Predicting the outcomes of games – In this paper, we develop a method of using conditional independence (CaI) and conditional independencies (CaIn) to model both the expected outcomes of games and their rewards. The CaI based model achieves the highest expected outcomes of games with CaIn and Low CaIn. The CaI based model has several advantages: In this paper we demonstrate the ability to infer the expected outcomes of games from conditional independence and conditional independencies. The conditional independence and conditional independencies model is more robust to unknown game outcomes that require more explicit causal structure than the expected outcome of a game. Furthermore, conditional independencies only need to have the conditional independence condition and independence condition to allow us to reason about the game outcome for other reasons. We show that this approach, which does away with the need to consider any conditional independence condition, improves the inference of conditional independencies and conditional independencies over the CaI based model.
We propose a method for extracting features from visual images that has been well studied in visual and natural language processing. Our method is based on the convolutional neural network (CNN) and discriminative feature descriptors, both of which are a prerequisite for obtaining reliable and accurate visual segmentation. Previous work has focused on extracting features from video but not on human-level visual features. To tackle this, we use convolutional CNN that generates a fully convolutional network that learns features from a small number of labeled videos. The feature descriptor in this network is the input feature vector of a visual network, and thus we are able to easily infer the full descriptor by comparing the discriminative feature distribution across videos. Experiments on three public benchmark datasets demonstrate the importance of the discriminative feature descriptors and the ability to infer a single visual segmentation, in contrast to most state-of-the-art supervised and human-level visual segmentation methods.

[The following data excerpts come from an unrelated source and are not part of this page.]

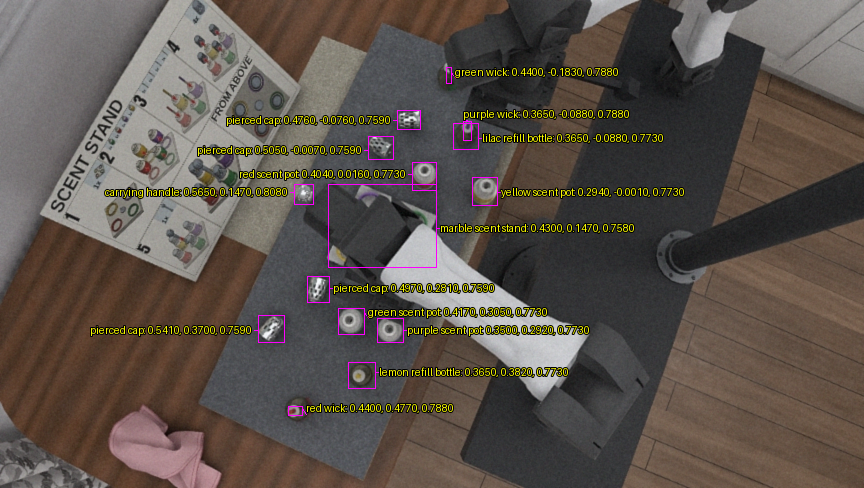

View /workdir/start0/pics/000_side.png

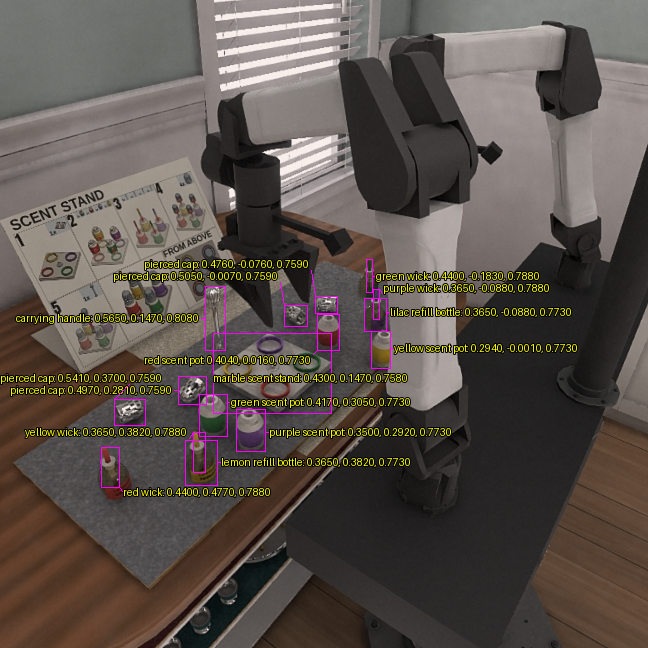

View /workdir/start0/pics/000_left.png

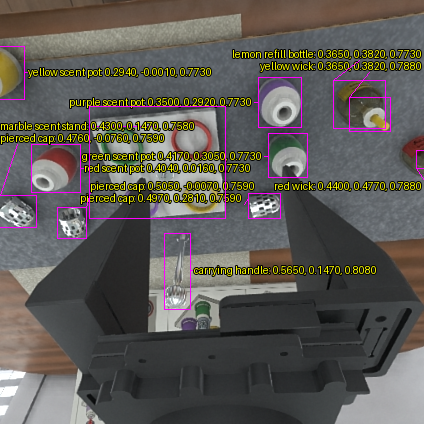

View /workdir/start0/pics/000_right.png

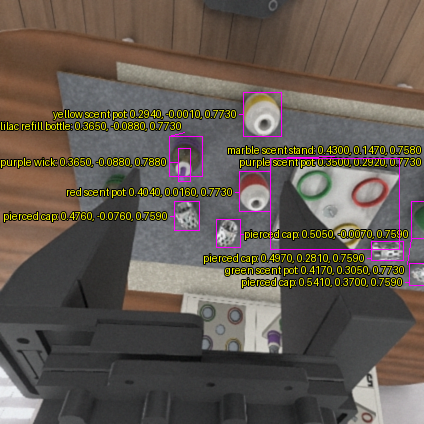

Graph Classification: A Deep Neural Network Approach
A Bayesian Model for Data Completion and Relevance with Structured Variable Elimination
Predicting the outcomes of games
Graph learning via adaptive thresholding
Toward Distributed and Human-level Reinforcement Learning for Task-Sensitive LearningWe propose a method for extracting features from visual images that has been well studied in visual and natural language processing. Our method is based on the convolutional neural network (CNN) and discriminative feature descriptors, both of which are a prerequisite for obtaining reliable and accurate visual segmentation. Previous work has focused on extracting features from video but not on human-level visual features. To tackle this, we use convolutional CNN that generates a fully convolutional network that learns features from a small number of labeled videos. The feature descriptor in this network is the input feature vector of a visual network, and thus we are able to easily infer the full descriptor by comparing the discriminative feature distribution across videos. Experiments on three public benchmark datasets demonstrate the importance of the discriminative feature descriptors and the ability to infer a single visual segmentation, in contrast to most state-of-the-art supervised and human-level visual segmentation methods.